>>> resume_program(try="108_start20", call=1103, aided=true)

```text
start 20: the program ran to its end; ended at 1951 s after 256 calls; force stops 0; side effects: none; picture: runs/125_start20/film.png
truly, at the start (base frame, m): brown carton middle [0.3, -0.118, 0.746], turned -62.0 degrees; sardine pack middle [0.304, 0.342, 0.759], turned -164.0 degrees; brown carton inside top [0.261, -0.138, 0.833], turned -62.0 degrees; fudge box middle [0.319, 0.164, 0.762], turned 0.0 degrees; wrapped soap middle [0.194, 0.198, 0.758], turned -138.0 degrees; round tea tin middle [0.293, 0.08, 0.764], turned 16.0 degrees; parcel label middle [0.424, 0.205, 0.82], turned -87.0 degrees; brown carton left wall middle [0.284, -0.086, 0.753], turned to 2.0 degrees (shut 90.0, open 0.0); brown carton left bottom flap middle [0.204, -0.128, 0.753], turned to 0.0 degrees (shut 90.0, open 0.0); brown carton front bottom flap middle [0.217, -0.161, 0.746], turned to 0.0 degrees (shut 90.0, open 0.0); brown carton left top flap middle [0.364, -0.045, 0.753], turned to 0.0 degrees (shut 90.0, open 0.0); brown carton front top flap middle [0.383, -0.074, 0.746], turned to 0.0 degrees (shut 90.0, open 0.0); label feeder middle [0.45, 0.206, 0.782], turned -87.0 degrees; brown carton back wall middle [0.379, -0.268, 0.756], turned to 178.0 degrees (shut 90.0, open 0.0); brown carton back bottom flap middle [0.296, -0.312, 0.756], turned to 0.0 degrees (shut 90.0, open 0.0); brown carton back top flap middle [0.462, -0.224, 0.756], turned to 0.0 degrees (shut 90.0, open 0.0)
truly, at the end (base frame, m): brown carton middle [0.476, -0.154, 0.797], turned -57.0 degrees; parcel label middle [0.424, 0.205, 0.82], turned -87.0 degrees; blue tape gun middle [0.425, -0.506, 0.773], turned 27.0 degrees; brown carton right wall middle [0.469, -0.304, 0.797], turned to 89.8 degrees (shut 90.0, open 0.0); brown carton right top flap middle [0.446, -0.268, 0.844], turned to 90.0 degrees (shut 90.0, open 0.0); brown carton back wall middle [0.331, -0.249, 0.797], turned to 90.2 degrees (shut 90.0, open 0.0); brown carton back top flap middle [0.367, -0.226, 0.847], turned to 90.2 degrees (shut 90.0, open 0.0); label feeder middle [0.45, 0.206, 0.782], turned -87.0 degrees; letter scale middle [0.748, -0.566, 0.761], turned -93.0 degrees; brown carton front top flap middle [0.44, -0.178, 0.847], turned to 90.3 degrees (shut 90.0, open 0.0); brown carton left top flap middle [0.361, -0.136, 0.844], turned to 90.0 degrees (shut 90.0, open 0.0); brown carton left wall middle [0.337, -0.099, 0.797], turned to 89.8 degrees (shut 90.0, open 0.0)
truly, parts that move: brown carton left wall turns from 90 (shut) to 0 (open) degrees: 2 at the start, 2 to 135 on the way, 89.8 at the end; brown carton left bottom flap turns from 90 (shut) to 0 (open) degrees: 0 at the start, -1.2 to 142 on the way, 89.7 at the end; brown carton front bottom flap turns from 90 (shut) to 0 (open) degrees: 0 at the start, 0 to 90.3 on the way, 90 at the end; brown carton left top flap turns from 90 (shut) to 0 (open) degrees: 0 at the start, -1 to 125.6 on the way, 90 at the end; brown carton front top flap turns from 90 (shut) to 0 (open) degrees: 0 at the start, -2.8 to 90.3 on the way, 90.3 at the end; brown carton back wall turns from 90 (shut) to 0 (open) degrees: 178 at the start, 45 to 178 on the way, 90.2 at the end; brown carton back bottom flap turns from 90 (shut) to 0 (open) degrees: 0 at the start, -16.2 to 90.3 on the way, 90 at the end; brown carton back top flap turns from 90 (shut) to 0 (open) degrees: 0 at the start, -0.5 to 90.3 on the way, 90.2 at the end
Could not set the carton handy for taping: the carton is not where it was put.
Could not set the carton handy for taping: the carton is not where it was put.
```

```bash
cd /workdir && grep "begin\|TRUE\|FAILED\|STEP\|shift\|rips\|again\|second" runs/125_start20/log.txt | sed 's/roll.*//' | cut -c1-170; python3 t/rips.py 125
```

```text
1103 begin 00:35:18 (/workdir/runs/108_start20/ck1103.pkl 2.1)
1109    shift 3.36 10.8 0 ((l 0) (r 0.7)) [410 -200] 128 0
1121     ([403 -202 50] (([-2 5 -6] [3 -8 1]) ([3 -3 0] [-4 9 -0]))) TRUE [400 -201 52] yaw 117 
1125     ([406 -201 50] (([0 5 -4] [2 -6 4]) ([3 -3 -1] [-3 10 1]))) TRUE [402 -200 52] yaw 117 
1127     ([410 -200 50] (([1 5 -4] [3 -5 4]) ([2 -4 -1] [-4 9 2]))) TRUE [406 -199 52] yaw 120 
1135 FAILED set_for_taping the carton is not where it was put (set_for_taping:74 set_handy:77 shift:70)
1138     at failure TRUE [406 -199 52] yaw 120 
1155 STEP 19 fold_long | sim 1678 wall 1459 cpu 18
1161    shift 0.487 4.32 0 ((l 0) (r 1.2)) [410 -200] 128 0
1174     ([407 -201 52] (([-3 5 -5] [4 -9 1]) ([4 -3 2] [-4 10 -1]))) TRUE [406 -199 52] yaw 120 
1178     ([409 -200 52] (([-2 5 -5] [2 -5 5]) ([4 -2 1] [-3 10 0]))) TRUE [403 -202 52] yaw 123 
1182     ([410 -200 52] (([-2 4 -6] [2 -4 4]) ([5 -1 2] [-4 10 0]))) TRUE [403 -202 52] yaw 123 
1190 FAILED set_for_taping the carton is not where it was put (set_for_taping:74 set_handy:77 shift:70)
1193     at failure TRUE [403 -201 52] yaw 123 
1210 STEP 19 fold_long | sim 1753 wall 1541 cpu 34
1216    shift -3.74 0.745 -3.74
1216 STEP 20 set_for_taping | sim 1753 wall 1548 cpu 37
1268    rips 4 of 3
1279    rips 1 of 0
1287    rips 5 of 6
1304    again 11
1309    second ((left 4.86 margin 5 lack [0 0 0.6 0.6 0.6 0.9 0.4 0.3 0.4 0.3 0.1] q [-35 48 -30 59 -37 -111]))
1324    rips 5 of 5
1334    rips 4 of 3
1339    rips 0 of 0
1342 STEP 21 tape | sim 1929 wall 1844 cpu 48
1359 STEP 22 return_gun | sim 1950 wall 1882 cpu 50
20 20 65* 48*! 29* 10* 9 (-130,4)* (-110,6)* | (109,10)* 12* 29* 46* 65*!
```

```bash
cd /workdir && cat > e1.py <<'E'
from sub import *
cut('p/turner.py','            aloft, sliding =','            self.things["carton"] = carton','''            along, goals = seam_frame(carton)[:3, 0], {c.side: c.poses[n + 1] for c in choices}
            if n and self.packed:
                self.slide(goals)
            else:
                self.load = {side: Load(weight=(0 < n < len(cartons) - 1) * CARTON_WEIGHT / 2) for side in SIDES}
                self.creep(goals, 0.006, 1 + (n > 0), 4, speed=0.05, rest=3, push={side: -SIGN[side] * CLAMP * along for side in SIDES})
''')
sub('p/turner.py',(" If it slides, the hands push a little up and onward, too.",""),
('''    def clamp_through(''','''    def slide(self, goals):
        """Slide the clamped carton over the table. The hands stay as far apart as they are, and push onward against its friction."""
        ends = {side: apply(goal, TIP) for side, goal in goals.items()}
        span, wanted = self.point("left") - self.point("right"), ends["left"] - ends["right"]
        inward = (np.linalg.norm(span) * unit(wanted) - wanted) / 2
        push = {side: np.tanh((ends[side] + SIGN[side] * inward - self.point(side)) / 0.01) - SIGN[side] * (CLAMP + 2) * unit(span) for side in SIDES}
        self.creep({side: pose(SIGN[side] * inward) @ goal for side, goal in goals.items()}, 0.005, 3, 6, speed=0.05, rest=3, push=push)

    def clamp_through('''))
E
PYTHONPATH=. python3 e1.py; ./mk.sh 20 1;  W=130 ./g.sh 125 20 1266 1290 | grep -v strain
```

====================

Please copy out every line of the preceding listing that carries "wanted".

        span, wanted = self.point("left") - self.point("right"), ends["left"] - ends["right"]
        inward = (np.linalg.norm(span) * unit(wanted) - wanted) / 2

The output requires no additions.